IL BLOG DEI SOGNI
Filosofia e Medicina
25 gennaio 2021 - di Domenico Renna
La filosofia è l'arte dei "perché", del mettere in discussione ogni aspetto della realtà oggettiva, che finisce sempre col non dare nulla per scontato. L'esperienza sensoriale dell'uomo ci insegna infatti che c'è assuefazione nella percezione di colore, calore, linee, masse, e persino sentimenti, che pertanto va rinnovata perché possa ridarci il senso e lo stupore di ciò che osserviamo e valutiamo, come se fosse sempre la prima volta. È la teoria della visione e riconoscimento, ben noto ai filosofi: la visione della realtà percepita la prima volta, diventa subito riconoscimento convenzionale e abitudinario, delle cose, delle situazioni, degli stati emotivi, rendendoci incapaci, quindi, di riprendere e rivivere sensi e significati delle nostre primarie esperienzie e conoscenze. In pratica, l'ammirazione di un nuovo meravigioso paesaggio appena scoperto, non ridarà più l'immediato stupore di prima visione, quando torneremo a guardarlo. A salvarci da questo meccanismo naturale, (automatismo percettivo, il dato per scontato), interviene proprio il poter rimettere in discussione tipico del pensare filosofico, attraverso quel processo, noto persino ai narratori, come "straniamento": osservare da altri angoli visuali lo stesso paesaggio, per riscoprirlo sotto nuove forme e rinnovate percezioni. L'utilità dell'approccio filosofico, che altro non è che il non assuefarsi all'oggettività, nella sua applicazione alla Medicina è pertanto chiara: la persona ammalata va riscoperta continuamente, se non si vuole che diventi un'abitudine ai nostri occhi, dandola come scontata condizione della persona, privata della sua stessa personalità e specificità: mettendola in discussione con l'infinita serie di domande e dei perché del metodo filosofico, "straniandosi", con rinnovato ascolto ed accoglimento del malato, per sottrarlo alla naturale tendenza umana ad archiviarlo come anonimo individuo in stato di terapia.
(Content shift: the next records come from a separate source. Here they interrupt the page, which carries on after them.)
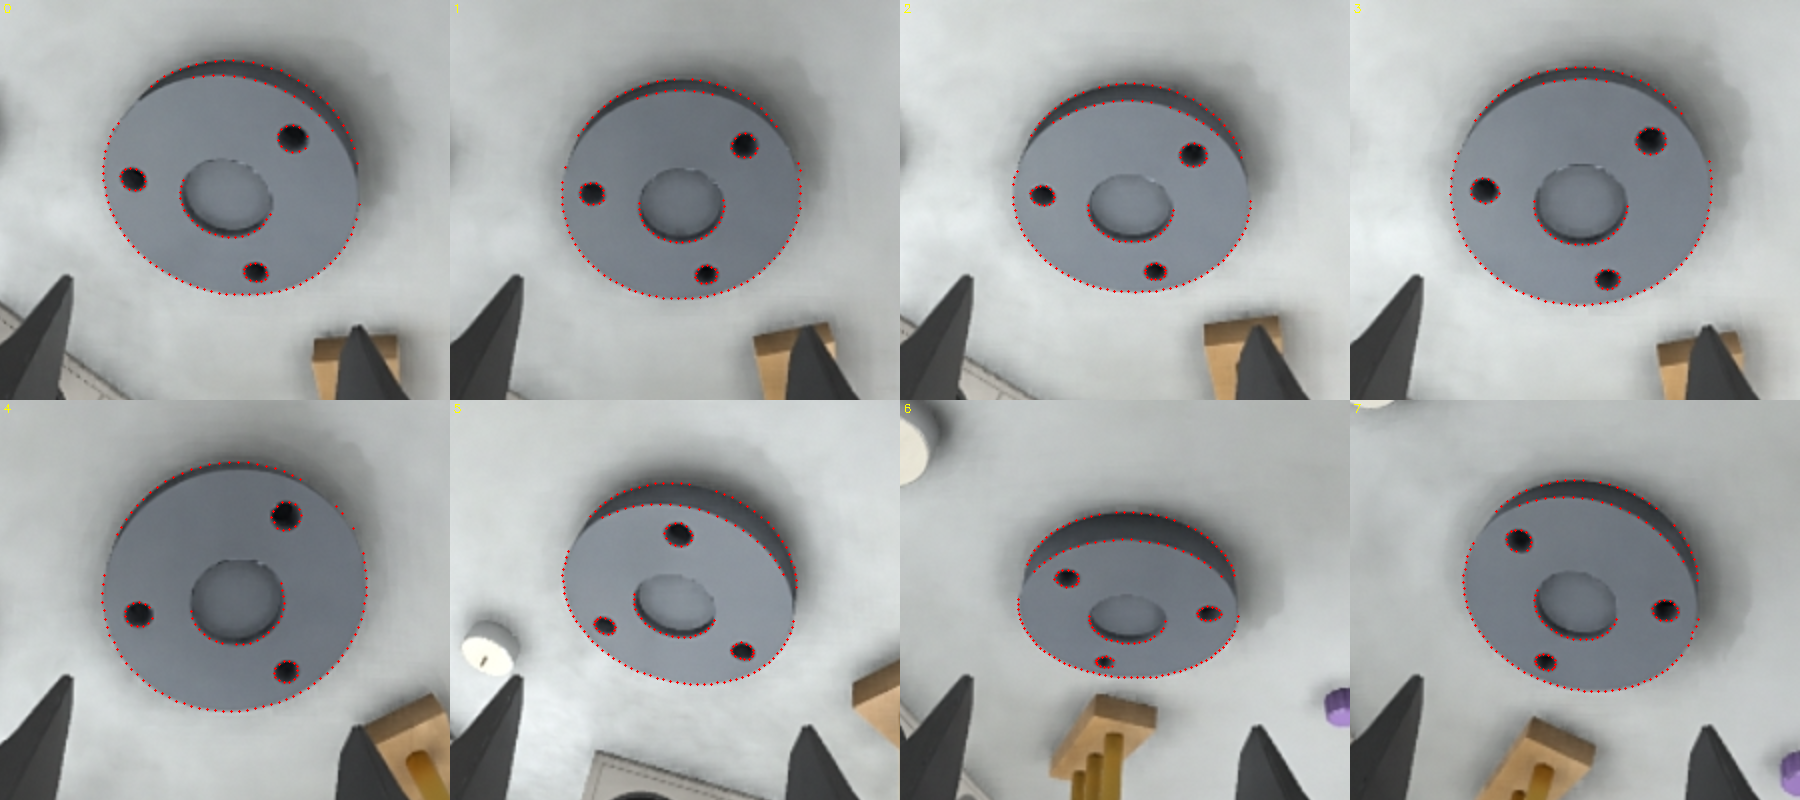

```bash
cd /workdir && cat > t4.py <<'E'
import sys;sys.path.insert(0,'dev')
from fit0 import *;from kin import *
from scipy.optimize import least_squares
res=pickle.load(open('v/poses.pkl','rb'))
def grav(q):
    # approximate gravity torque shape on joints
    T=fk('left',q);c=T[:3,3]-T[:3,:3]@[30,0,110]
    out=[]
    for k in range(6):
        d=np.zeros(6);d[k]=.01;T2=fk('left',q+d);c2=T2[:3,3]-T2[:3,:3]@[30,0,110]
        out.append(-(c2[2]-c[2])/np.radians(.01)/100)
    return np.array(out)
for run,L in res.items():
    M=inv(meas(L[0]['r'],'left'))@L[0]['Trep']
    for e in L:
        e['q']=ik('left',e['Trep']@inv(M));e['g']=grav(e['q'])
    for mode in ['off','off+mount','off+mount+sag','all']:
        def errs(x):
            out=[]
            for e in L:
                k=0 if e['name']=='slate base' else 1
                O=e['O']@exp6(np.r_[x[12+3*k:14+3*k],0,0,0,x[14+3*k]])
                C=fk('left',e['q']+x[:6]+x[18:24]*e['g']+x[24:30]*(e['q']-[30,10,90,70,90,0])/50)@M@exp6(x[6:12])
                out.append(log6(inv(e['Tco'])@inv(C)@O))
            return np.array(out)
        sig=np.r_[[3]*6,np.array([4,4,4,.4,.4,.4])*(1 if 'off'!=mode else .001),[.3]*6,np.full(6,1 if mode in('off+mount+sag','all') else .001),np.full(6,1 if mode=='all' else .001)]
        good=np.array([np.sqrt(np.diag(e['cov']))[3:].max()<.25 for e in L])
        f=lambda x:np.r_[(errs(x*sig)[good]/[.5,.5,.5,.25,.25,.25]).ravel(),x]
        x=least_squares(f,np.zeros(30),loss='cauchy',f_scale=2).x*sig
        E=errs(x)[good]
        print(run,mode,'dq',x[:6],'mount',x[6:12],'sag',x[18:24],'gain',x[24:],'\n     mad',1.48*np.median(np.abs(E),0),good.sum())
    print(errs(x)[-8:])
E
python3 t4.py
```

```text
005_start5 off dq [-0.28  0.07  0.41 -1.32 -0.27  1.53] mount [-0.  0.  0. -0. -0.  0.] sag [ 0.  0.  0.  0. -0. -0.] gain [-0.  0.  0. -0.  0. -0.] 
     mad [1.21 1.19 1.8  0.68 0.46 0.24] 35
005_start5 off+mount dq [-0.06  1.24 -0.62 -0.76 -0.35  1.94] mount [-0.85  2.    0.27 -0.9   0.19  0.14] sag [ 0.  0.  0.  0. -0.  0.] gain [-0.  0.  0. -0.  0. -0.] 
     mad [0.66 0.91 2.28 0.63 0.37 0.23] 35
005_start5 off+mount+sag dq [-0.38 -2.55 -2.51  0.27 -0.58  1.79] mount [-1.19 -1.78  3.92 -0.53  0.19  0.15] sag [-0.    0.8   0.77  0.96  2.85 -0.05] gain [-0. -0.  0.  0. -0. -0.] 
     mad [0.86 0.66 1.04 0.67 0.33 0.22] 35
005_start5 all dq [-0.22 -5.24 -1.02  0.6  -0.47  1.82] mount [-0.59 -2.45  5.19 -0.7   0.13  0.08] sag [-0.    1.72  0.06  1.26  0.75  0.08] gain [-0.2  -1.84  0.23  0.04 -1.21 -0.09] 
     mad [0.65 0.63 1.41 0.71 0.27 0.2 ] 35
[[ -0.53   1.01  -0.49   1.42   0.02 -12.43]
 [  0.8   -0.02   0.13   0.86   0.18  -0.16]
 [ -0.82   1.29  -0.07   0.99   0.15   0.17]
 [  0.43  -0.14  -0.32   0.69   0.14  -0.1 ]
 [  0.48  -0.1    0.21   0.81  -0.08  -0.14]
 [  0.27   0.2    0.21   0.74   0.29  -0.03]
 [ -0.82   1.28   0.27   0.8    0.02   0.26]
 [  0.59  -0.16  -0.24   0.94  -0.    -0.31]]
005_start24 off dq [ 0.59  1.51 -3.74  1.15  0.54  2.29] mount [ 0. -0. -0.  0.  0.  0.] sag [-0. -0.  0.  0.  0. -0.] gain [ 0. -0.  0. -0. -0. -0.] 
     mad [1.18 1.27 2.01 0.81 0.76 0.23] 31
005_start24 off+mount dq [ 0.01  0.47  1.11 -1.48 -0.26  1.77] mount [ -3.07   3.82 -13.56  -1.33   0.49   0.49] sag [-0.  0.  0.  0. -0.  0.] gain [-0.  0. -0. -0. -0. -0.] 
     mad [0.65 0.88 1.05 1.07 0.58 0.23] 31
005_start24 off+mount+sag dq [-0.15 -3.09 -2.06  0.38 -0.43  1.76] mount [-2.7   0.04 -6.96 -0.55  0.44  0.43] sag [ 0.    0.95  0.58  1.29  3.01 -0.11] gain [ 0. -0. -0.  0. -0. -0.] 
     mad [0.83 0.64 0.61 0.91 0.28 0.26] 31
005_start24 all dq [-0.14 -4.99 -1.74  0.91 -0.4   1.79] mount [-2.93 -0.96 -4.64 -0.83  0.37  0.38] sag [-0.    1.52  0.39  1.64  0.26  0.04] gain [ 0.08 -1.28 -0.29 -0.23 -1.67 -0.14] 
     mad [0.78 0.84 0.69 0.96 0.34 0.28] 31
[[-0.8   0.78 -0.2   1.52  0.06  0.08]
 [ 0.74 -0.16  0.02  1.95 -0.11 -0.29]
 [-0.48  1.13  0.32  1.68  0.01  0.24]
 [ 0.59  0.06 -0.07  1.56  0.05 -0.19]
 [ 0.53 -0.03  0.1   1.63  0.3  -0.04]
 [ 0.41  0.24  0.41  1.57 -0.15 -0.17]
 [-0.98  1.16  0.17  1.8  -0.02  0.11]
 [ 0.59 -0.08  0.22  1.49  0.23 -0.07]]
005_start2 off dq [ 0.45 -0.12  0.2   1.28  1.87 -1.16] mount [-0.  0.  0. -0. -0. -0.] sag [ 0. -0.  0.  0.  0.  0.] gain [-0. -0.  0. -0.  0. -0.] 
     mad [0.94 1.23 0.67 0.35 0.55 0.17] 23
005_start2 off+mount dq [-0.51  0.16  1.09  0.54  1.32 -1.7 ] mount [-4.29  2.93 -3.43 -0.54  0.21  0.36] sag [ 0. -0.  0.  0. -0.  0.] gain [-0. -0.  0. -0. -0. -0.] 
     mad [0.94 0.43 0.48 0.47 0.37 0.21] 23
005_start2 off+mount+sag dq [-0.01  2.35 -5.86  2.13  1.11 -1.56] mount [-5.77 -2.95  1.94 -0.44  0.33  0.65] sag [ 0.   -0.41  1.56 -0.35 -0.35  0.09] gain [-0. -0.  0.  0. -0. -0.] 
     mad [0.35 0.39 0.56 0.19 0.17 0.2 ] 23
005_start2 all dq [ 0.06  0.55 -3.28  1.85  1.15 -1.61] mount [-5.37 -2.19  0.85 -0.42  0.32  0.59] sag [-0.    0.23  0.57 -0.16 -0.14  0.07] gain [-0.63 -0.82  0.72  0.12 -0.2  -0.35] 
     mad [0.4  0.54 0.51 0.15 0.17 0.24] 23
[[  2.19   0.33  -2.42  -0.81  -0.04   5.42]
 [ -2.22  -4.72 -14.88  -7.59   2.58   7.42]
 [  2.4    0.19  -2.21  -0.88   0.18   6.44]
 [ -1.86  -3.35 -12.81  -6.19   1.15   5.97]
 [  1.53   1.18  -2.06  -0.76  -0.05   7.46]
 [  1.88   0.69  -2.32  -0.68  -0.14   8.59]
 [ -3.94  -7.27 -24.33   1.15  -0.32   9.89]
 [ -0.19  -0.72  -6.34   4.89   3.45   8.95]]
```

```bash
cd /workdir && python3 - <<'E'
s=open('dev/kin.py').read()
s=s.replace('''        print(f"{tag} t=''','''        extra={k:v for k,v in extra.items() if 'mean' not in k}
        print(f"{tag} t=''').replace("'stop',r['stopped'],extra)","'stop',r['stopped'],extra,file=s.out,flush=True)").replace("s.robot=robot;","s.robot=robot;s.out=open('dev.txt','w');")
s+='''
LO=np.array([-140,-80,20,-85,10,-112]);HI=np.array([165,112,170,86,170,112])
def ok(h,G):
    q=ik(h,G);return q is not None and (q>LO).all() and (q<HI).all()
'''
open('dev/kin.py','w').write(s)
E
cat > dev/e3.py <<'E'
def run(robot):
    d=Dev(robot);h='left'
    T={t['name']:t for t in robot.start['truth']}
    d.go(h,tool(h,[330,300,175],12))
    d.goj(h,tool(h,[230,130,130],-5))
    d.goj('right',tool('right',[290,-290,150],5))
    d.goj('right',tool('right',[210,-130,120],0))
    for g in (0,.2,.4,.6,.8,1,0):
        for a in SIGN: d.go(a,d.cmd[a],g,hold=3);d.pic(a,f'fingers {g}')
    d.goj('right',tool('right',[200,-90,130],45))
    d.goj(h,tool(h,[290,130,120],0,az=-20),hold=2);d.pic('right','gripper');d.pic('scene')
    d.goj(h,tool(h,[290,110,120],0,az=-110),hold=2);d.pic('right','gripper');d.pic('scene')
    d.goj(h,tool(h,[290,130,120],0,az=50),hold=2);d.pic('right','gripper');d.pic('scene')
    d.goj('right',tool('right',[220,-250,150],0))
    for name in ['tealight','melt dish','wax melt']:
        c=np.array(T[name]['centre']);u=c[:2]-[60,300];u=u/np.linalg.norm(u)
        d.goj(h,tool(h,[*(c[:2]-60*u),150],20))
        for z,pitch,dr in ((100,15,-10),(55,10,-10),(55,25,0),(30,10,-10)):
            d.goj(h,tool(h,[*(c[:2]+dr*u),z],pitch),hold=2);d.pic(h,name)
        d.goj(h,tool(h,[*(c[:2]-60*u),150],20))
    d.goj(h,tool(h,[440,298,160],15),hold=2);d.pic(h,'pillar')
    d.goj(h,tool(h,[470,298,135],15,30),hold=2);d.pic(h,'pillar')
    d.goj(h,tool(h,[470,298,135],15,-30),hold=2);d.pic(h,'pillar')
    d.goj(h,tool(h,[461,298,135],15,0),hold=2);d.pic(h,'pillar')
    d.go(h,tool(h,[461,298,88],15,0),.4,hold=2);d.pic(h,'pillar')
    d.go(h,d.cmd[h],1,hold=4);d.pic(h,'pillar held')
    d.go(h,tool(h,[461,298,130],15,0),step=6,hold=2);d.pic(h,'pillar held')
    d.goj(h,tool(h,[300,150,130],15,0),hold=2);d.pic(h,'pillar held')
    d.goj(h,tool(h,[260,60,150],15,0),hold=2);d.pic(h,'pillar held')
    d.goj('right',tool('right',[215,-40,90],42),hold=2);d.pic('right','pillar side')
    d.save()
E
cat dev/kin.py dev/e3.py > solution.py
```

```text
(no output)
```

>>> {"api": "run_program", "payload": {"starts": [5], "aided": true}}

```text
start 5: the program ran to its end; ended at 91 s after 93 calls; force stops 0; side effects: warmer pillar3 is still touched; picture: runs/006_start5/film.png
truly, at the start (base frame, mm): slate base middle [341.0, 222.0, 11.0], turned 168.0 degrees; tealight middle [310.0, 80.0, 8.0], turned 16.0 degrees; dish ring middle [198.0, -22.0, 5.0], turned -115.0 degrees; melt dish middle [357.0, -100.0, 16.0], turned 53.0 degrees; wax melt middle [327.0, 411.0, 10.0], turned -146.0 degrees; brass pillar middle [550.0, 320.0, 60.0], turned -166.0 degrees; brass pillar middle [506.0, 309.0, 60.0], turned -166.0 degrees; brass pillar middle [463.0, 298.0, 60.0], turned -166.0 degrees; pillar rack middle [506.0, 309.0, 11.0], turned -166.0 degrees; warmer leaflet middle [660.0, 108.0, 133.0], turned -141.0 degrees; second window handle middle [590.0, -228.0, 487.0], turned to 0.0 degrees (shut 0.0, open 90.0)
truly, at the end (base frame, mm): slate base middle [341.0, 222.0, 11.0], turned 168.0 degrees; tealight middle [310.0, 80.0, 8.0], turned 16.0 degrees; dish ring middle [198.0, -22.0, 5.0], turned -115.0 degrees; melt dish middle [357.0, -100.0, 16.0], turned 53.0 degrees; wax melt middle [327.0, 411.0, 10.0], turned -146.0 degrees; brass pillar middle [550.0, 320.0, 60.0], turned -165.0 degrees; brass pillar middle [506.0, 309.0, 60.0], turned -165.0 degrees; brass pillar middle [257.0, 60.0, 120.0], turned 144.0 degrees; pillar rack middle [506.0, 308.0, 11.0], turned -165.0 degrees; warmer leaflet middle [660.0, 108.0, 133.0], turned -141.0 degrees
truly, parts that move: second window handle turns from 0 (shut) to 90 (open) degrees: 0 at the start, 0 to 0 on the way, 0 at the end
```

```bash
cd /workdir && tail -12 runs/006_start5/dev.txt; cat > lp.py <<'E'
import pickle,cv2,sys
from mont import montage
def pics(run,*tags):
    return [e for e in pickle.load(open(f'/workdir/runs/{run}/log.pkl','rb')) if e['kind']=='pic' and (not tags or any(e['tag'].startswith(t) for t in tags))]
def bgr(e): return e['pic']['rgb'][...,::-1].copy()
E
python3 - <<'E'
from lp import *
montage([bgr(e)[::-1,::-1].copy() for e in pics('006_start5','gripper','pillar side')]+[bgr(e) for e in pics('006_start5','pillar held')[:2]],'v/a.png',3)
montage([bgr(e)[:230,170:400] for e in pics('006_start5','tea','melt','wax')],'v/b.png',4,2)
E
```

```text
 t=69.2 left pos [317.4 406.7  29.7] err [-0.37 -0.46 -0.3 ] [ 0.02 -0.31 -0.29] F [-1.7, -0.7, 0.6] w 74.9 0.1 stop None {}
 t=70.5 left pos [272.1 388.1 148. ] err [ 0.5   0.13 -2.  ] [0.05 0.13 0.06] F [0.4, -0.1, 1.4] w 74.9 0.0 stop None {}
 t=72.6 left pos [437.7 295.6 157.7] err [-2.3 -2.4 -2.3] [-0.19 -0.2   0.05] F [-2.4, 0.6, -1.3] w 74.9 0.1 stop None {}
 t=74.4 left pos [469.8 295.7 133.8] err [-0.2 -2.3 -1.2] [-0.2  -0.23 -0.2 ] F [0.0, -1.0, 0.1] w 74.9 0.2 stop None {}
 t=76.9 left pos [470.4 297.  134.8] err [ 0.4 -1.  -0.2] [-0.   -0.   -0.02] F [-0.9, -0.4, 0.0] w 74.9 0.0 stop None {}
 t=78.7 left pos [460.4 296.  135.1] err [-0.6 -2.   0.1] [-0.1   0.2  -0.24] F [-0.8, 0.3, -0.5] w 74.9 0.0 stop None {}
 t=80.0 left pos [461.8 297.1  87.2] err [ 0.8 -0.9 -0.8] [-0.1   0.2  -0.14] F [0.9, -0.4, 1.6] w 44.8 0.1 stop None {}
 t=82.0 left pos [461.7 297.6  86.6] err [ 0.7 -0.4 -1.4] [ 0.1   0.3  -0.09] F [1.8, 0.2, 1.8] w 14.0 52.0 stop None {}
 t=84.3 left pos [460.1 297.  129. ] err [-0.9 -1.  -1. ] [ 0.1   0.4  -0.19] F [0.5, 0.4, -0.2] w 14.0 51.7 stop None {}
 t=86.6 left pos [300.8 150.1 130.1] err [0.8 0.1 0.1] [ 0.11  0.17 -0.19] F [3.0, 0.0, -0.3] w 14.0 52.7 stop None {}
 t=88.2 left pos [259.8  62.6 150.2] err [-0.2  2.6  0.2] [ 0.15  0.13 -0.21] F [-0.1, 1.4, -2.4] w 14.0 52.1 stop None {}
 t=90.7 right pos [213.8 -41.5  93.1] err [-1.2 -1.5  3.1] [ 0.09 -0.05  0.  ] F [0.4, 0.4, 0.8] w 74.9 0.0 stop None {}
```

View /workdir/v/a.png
È evidente che tale approccio filosofico consentirà alla persona malata, ed anche a chi gli è vicino nelle cure o nel prendersene cura, di superare le barriere oggettive del suo stato, ridando nuovo senso al divenire della propria esistenza, specie nel caso dell'inguaribilità. Proprio attraverso lo straniamento, cioè il distacco dall'autopercezione immutabile e cronicizzata della propria malattia: dandogli la possibilità di raccontarsi, di ripresentarsi, di farsi ascoltare e percepire, come se fosse la prima volta per se e per chi gli è vicino.